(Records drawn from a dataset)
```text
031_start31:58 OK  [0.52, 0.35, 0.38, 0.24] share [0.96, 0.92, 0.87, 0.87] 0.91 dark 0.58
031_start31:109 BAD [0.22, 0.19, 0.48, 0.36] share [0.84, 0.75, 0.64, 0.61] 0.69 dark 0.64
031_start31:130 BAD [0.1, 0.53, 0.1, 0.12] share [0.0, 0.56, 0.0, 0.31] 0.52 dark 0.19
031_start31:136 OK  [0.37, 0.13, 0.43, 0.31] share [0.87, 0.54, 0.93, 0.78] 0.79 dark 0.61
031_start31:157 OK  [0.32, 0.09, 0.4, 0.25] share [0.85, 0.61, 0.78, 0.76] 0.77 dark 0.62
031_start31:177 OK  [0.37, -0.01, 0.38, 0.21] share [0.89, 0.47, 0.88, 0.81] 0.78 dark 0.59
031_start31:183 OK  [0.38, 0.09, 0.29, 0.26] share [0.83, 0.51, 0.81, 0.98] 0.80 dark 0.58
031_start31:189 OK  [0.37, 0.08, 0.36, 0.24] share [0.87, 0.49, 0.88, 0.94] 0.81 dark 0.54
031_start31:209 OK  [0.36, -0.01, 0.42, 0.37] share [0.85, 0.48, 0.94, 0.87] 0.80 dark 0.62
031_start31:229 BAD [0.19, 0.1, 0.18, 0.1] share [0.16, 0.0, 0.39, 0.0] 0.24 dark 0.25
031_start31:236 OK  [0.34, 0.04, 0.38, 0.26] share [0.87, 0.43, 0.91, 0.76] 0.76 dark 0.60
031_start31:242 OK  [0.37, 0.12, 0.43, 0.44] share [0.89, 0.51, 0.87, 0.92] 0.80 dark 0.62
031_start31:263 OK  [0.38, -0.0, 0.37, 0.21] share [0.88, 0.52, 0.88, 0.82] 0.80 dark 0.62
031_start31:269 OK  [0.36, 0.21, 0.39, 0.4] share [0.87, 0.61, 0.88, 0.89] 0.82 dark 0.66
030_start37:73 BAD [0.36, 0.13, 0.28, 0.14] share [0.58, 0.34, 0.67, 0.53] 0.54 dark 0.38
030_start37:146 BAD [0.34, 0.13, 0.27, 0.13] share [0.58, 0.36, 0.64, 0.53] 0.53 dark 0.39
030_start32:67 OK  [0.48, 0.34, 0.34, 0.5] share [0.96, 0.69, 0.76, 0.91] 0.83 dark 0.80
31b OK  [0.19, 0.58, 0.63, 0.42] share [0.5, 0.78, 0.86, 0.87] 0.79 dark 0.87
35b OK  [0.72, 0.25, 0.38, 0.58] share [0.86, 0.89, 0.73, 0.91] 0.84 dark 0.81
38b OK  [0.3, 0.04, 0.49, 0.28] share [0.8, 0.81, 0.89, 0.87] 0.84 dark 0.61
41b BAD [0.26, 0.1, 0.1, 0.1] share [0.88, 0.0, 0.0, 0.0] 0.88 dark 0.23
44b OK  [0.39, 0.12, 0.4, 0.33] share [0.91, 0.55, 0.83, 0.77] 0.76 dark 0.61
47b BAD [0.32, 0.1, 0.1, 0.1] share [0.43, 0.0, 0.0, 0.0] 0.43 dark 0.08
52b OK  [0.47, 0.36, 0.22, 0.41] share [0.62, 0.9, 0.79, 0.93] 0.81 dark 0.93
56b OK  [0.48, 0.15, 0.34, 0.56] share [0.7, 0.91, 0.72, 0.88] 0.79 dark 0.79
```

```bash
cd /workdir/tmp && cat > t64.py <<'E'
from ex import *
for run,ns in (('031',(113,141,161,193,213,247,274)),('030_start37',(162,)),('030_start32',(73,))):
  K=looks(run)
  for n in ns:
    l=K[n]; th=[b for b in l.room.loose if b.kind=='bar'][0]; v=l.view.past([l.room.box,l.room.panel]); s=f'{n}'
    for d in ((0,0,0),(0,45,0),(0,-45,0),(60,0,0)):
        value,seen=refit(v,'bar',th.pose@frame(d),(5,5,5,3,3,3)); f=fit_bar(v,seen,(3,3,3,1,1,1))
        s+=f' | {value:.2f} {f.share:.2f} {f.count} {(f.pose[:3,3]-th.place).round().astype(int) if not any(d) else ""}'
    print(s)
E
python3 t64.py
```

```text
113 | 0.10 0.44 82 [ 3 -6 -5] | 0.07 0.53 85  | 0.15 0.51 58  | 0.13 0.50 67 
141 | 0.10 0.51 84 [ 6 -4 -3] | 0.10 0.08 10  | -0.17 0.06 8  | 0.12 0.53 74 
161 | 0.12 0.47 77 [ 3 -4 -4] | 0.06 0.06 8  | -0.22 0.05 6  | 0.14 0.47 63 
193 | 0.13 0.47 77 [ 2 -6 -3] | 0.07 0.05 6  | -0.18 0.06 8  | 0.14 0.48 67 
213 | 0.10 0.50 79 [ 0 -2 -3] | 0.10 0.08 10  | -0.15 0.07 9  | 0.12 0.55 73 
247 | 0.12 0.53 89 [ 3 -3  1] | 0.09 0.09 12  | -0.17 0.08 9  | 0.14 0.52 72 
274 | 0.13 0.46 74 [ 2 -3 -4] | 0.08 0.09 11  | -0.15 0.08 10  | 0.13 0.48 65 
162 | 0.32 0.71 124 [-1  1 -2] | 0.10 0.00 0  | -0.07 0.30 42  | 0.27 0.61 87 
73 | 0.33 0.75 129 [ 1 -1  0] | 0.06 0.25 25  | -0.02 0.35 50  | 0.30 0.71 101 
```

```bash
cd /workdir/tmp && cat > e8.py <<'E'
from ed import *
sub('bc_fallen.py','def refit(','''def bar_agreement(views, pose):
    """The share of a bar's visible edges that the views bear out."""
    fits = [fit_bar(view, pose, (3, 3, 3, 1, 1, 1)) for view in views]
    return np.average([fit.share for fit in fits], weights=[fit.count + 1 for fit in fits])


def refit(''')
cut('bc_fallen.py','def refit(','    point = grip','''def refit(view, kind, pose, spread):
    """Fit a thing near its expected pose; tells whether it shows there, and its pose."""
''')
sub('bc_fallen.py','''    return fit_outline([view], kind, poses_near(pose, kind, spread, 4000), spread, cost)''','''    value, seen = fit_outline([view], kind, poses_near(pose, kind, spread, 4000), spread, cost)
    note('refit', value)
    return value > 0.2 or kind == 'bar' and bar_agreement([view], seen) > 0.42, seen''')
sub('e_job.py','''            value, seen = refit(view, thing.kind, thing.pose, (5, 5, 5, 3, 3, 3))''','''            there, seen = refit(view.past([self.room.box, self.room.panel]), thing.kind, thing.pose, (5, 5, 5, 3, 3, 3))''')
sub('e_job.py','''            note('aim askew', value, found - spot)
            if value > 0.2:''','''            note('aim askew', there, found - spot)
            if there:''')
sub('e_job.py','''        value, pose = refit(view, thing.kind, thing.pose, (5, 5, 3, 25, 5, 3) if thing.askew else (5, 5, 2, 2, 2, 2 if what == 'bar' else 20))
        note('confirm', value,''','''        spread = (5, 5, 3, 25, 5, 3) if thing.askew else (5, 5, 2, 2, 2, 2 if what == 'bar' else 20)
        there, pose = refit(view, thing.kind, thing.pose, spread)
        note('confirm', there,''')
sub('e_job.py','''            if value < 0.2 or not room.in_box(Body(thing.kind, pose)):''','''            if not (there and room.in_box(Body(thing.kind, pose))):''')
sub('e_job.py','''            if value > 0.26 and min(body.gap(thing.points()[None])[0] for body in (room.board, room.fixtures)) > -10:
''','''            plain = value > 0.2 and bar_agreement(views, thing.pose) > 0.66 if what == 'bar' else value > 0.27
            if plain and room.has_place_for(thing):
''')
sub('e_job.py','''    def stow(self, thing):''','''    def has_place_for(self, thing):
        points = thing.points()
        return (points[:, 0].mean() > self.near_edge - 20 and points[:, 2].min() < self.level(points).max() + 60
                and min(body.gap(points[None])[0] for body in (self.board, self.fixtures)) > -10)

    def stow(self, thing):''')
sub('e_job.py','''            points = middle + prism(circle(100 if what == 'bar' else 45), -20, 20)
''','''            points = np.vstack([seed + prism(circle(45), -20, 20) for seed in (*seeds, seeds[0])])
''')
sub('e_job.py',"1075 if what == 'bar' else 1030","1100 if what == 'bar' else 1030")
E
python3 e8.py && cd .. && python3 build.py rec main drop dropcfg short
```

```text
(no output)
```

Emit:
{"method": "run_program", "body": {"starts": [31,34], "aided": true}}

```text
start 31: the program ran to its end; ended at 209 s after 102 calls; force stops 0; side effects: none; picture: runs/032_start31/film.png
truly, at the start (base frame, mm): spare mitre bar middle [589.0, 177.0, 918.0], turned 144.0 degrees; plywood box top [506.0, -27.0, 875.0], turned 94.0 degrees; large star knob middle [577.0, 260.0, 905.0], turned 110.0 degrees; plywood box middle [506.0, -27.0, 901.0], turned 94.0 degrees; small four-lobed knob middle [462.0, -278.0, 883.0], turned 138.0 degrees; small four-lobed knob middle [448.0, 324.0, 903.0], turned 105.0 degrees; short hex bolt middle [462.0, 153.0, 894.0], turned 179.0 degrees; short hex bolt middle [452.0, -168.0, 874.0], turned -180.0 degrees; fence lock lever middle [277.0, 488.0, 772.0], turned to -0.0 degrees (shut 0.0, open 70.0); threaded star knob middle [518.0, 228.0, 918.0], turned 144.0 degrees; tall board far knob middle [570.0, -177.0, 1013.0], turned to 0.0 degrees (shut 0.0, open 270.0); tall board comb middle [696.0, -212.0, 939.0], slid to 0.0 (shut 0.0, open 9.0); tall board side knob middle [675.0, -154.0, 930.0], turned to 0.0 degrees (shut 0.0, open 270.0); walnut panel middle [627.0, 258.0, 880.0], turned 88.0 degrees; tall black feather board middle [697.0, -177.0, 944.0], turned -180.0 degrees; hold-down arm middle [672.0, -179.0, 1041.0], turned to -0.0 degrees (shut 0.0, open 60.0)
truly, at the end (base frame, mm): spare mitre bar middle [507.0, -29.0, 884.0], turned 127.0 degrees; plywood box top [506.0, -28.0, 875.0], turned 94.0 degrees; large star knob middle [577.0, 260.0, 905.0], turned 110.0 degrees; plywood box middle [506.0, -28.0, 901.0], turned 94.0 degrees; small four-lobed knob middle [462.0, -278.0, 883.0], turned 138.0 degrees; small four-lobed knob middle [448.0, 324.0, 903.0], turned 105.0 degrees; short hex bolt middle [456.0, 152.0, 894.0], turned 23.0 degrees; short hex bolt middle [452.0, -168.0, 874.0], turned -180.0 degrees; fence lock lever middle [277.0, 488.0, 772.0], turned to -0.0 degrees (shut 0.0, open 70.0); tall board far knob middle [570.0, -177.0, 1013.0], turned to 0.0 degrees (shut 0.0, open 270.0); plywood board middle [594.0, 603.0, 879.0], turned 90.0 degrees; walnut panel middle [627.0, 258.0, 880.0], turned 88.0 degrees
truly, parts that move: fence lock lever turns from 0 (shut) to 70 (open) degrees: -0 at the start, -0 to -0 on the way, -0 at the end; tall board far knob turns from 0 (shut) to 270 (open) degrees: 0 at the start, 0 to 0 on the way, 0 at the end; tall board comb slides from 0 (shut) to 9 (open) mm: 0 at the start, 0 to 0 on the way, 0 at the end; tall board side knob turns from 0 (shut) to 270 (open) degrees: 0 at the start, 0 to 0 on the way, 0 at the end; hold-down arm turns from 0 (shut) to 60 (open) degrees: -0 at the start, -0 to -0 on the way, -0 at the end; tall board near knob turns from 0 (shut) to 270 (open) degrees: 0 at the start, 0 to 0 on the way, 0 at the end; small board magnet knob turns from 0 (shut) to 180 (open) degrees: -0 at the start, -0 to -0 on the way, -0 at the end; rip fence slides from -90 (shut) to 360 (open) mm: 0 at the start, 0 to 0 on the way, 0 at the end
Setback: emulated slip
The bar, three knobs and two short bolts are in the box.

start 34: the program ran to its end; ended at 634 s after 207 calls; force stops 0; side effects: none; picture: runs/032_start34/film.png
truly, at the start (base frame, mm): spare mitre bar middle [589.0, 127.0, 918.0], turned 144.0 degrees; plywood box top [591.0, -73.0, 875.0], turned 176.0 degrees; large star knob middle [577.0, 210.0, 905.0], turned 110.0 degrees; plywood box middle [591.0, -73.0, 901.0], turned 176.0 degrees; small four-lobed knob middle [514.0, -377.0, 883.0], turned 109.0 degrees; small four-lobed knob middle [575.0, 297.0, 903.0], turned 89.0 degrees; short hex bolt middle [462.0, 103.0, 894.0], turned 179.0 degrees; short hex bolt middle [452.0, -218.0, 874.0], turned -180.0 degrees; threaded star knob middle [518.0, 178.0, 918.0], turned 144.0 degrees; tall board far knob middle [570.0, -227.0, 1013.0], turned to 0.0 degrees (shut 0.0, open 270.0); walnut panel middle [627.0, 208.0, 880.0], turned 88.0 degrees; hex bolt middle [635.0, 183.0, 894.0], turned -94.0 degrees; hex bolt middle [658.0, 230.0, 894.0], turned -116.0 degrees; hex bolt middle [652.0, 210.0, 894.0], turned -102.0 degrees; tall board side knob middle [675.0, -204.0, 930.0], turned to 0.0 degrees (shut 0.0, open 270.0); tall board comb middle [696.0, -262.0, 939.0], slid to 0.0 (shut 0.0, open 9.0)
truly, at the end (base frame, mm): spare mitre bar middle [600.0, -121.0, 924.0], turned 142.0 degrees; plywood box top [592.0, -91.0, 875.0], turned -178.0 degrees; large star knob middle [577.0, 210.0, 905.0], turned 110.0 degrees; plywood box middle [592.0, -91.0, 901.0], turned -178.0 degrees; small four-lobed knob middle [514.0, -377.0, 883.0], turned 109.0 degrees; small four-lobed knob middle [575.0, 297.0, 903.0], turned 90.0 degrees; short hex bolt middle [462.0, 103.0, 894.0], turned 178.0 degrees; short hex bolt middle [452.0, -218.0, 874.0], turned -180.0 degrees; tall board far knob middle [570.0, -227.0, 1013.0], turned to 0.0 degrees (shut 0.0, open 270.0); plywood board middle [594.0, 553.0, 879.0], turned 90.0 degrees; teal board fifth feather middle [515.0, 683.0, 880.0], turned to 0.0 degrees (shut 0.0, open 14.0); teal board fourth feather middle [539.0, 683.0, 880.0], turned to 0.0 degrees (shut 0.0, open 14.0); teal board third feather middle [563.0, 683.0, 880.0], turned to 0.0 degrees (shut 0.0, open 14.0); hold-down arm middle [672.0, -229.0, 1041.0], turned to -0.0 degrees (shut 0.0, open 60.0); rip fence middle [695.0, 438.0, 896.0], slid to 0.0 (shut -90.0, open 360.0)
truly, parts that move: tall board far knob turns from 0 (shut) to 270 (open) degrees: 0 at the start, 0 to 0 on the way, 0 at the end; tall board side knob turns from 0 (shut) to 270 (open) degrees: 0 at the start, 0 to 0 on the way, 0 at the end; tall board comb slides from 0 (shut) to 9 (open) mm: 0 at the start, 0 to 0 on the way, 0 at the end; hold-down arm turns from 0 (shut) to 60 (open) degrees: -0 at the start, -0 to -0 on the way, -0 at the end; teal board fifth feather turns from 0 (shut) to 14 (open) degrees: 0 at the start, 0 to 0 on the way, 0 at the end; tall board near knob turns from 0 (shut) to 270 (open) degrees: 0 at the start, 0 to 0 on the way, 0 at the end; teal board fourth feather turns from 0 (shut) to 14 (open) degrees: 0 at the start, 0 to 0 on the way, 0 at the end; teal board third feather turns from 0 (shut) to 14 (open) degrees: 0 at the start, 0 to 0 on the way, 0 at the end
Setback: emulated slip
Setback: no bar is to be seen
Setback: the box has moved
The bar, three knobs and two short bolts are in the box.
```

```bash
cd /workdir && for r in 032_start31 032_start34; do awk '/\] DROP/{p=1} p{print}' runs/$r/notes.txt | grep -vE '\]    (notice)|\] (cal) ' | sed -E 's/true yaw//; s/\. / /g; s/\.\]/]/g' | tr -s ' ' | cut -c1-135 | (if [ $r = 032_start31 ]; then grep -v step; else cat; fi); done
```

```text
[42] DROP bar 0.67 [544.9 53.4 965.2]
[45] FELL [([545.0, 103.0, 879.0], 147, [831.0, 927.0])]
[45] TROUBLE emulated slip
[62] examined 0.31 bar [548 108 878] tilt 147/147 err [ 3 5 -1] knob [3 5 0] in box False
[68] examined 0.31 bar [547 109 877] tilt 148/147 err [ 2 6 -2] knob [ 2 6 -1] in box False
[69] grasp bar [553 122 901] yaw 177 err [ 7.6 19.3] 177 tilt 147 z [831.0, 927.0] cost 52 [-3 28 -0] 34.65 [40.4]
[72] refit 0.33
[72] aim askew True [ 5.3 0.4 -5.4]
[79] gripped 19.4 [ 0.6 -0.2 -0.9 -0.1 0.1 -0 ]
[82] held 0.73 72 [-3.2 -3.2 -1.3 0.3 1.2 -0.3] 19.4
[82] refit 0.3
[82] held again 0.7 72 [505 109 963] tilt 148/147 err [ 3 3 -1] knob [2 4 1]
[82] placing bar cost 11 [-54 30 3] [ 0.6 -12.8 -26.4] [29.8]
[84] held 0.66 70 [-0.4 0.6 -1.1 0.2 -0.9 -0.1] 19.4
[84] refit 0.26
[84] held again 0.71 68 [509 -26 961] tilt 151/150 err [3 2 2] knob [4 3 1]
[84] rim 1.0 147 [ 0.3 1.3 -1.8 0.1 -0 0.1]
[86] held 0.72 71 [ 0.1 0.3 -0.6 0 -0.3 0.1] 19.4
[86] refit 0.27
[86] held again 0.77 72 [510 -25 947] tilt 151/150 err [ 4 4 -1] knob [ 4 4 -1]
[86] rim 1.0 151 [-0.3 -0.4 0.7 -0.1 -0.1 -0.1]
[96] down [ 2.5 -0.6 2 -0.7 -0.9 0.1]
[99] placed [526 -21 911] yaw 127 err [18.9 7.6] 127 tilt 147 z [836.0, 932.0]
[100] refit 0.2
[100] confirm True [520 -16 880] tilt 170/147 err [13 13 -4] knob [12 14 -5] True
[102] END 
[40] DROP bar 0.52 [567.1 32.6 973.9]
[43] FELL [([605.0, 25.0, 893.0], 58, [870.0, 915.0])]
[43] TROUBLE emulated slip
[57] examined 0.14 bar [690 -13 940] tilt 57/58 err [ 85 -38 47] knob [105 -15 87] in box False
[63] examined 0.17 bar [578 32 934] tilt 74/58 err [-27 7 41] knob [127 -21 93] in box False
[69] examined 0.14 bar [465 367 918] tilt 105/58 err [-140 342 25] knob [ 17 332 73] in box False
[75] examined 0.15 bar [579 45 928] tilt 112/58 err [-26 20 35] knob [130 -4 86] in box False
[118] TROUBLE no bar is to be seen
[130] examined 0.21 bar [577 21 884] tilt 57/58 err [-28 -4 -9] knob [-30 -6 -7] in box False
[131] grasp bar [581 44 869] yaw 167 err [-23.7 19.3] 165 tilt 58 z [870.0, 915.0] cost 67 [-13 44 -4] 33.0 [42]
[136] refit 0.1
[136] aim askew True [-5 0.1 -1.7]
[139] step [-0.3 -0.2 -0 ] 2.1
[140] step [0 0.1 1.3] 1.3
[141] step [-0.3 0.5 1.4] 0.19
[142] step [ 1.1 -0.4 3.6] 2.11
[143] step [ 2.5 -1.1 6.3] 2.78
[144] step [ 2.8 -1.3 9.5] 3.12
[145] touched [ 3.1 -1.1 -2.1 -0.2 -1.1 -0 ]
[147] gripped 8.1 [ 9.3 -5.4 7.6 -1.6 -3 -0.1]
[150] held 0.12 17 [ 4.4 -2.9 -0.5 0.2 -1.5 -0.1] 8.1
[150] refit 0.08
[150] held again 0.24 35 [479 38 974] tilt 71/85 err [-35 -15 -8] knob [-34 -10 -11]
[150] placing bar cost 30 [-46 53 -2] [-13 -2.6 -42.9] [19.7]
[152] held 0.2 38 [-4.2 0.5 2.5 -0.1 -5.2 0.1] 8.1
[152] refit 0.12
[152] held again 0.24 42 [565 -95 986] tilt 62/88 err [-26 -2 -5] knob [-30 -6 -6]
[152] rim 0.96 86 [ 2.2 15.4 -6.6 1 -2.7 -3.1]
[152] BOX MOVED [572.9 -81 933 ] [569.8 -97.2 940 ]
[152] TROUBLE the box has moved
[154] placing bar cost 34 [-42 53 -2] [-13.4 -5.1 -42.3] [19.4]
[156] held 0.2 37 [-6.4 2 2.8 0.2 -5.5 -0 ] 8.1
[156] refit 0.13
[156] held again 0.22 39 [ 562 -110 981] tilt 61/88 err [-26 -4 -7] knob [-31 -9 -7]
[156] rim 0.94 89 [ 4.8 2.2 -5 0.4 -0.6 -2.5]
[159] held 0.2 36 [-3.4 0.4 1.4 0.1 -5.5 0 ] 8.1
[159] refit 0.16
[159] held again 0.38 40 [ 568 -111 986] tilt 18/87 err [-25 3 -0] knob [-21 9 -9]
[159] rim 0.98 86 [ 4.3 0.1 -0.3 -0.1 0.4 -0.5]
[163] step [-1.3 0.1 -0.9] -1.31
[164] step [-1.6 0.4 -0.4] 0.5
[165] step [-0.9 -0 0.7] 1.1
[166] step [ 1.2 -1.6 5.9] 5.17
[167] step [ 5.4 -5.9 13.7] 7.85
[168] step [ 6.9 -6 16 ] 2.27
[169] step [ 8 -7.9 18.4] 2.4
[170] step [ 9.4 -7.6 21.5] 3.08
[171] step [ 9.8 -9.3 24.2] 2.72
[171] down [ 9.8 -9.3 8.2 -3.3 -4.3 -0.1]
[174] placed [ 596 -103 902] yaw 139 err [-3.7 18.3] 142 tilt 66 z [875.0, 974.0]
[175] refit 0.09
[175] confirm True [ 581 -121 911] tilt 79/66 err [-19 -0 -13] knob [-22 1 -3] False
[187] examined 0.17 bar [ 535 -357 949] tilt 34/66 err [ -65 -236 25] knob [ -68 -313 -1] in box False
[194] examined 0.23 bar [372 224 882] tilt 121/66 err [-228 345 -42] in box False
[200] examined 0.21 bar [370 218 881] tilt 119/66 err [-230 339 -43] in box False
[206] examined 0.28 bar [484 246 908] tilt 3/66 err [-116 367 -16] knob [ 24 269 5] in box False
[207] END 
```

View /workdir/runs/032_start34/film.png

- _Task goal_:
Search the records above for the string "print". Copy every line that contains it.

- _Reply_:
    print(s)
cd /workdir && for r in 032_start31 032_start34; do awk '/\] DROP/{p=1} p{print}' runs/$r/notes.txt | grep -vE '\]    (notice)|\] (cal) ' | sed -E 's/true yaw//; s/\. / /g; s/\.\]/]/g' | tr -s ' ' | cut -c1-135 | (if [ $r = 032_start31 ]; then grep -v step; else cat; fi); done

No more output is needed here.